#service vom 23. Januar 2017

Verbraucher | WISO - #service vom 23. Januar 2017

Themen: Test: Gefährlicher Kinderwagen, Gleicher Flugpreis für alle Zahlungsarten, Glasscherben in Sauerkirschen, Urteil: Heimkosten müssen gezahlt werden.

Beitragslänge:
2 min
Datum:
Verfügbarkeit:
Video verfügbar bis 23.01.2018, 19:25

Gefährlicher Kinderwagen

Beim Kinderwagen „Noxxter“ der Firma „Knorr-Baby“ besteht die Gefahr, dass der Sitz falsch montiert wird und zu kippen droht. Die Kinder können sich dabei verletzen. Das ergab ein aktueller Kinderwagen-Test der Stiftung Warentest. Das Problem bei diesem Kombi-Kinderwagen: Der Sitz ist nur dann richtig befestigt, wenn alle vier Metallstifte einklinken. Im Test vermittelte sich den Prüfern schon nach dem Einklinken von zwei Stiften fälschlicherweise der Eindruck, der Sitz sei richtig befestigt. Eltern sollten genau prüfen, ob der Sitz wirklich an allen vier Stiften eingerastet ist. Der Hersteller wird - nach Angaben von Stiftung Warentest - die Gebrauchsanleitung der Kinderwagen mit Warnhinweisen ausliefern und die nächste Produktionsreihe mit einer Kippsperre versehen.

Gleicher Flugpreis für alle Zahlungsarten

Ob ein Flug mit einer bestimmten Kreditkarte bezahlt wird, darf den Preis nicht beeinflussen, so der Bundesgerichtshof (BGH-Urteil vom 29.09.2016, Az. I ZR 160/15) in seinem Urteil, das jetzt veröffentlicht wurde.
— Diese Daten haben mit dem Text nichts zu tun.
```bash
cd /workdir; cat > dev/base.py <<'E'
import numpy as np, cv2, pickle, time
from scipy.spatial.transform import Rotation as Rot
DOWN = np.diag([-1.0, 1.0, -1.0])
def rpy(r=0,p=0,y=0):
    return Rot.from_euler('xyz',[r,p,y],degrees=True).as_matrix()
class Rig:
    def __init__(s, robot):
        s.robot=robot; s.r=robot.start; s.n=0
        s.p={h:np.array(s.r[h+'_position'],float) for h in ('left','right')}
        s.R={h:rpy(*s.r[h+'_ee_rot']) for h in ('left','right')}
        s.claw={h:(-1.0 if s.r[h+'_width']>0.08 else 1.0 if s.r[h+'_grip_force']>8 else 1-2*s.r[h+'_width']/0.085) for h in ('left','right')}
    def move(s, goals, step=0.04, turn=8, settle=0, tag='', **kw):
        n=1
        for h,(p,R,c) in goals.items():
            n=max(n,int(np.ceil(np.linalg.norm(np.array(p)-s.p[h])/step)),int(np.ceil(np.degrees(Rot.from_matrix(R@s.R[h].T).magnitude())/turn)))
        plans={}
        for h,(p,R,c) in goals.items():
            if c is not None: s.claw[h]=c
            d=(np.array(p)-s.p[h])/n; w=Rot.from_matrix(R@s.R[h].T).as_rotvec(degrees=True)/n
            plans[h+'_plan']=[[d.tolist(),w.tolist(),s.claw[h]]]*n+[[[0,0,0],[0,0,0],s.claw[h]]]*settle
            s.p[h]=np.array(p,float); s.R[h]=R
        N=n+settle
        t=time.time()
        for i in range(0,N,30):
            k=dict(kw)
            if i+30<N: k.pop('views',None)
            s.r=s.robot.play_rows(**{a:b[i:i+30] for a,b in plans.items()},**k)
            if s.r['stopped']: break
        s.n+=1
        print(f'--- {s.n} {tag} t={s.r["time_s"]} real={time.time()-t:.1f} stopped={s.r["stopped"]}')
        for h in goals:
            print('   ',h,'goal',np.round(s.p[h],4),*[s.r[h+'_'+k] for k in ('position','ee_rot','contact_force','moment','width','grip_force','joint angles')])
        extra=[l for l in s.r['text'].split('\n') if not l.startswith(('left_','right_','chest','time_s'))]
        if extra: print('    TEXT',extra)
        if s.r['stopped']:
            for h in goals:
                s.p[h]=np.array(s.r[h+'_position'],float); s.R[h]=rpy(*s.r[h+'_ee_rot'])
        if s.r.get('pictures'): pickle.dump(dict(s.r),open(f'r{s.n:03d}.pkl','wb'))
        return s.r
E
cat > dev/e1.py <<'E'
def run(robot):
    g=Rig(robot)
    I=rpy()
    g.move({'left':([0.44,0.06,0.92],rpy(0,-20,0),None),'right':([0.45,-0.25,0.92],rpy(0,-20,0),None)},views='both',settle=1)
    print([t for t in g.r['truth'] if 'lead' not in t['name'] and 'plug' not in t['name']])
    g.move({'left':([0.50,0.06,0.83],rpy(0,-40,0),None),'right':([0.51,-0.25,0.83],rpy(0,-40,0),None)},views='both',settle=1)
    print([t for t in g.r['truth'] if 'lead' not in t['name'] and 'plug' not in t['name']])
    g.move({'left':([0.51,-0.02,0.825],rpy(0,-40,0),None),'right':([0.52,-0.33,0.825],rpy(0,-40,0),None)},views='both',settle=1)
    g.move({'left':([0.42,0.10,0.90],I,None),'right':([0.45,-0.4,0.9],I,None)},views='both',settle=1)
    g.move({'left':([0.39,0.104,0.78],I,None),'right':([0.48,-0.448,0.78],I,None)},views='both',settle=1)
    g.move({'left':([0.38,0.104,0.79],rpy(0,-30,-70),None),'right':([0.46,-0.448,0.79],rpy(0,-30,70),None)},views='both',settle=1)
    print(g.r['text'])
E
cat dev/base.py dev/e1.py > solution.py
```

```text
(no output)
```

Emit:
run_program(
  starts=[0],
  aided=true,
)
Geklagt hatten die Verbraucherzentralen gegen ein Online-Reiseportal. Wer hier nach Flügen suchte, bekam Preise angeboten, die man ausschließlich mit einer bestimmten Kreditkarte bekam – bei jeder anderen Zahlungsart fiel eine Servicegebühr an. Ein Preisvergleich ist damit nicht möglich – und das verstößt gegen EU-Recht – so die Richter.

Glasscherben in Sauerkirschen

Der Discounter Kaufland ruft Sauerkirschen der Marke „K-Classik Sauerkirschen entsteint und gezuckert“ zurück. In einigen Gläsern können sich nach Angaben des Herstellers Glasscherben befinden. Betroffen sind Gläser mit dem Mindesthaltbarkeits-Datum 04.07.2019 und der Lieferantennummer 352916. Kundinnen und Kunden können die Sauerkirschen in jedem Kaufland gegen Erstattung des Kaufpreises zurückgeben - auch ohne Kassenzettel.

Tochter muss zahlen

Obwohl sie das Erbe ihrer Mutter ausgeschlagen hat, muss eine Frau nach dem Urteil des Oberlandesgerichts Oldenburg die ausstehenden Heimkosten ihrer verstorbenen Mutter übernehmen. In der Begründung des Gerichts heißt es: Die Tochter muss zahlen, weil sie eine Kostenübernahmeerklärung unterschrieben hat. Dass sie zwischenzeitlich ihr Erbe ausgeschlagen hatte, spielt dabei keine Rolle. Die Ansprüche des Pflegeheims gegen die Tochter bestehen weiterhin – so die Richter. Das Urteil des Oberlandesgerichts Oldenburg (Beschluss vom 21.12.2016 , - 4 U 36/16 - ) ist rechtskräftig.

Onlineportal zu Nahrungsergänzungsmitteln

Die Verbraucherzentralen haben ein neues Portal eingerichtet, das ausführlich über Nahrungsergänzungsmittel informiert. Mittlerweile nutzt in etwa jeder vierte Deutsche regelmäßig Vitamintabletten und Co. Auf der Seite klartext-nahrungsergaenzung.de finden Verbraucherinnen und Verbraucher ausführliche Produktinformationen und Hinweise zu möglichen Risiken von Nahrungsergänzungsmitteln - wie zum Beispiel Wechselwirkungen mit Medikamenten oder falsche Dosierungen. Nahrungsergänzungsmittel unterliegen keiner staatlichen Prüfung, sondern müssen nur beim Bundesamt für Verbraucherschutz und Lebensmittelsicherheit angezeigt werden. Deswegen raten Verbraucherzentralen dazu sich vor dem Kauf und der Einnahme von Nahrungsergänzungsmitteln genau zu informieren.